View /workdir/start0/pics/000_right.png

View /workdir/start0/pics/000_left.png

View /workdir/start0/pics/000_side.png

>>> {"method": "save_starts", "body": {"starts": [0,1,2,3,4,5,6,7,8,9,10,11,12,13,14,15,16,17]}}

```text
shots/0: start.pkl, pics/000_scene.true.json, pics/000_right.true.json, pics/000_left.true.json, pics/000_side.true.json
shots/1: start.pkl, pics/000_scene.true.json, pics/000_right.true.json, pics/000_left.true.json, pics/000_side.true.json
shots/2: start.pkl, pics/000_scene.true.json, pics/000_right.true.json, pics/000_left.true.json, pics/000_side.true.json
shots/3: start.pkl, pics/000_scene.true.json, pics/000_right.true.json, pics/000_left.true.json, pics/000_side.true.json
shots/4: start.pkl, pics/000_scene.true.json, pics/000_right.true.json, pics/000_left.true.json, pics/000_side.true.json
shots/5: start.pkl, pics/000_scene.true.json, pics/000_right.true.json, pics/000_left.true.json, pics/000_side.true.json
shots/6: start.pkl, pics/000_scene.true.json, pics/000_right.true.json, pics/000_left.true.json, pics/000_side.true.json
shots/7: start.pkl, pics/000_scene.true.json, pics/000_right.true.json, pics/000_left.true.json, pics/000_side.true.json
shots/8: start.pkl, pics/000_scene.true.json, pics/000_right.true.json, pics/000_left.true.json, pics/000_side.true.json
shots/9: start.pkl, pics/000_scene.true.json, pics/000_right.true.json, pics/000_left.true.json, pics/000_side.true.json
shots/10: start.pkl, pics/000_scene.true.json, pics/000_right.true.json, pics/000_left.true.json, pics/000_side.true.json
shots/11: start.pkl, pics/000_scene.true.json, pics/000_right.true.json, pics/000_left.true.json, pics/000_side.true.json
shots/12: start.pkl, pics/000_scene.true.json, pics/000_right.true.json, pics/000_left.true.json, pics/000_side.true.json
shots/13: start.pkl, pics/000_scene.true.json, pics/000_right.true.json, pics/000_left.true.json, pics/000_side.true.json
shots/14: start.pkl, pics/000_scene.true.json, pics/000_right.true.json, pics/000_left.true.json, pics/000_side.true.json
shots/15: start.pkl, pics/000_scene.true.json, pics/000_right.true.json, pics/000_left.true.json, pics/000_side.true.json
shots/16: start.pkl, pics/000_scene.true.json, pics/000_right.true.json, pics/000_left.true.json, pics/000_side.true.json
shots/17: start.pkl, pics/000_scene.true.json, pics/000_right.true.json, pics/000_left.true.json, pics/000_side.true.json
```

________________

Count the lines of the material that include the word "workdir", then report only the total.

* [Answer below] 3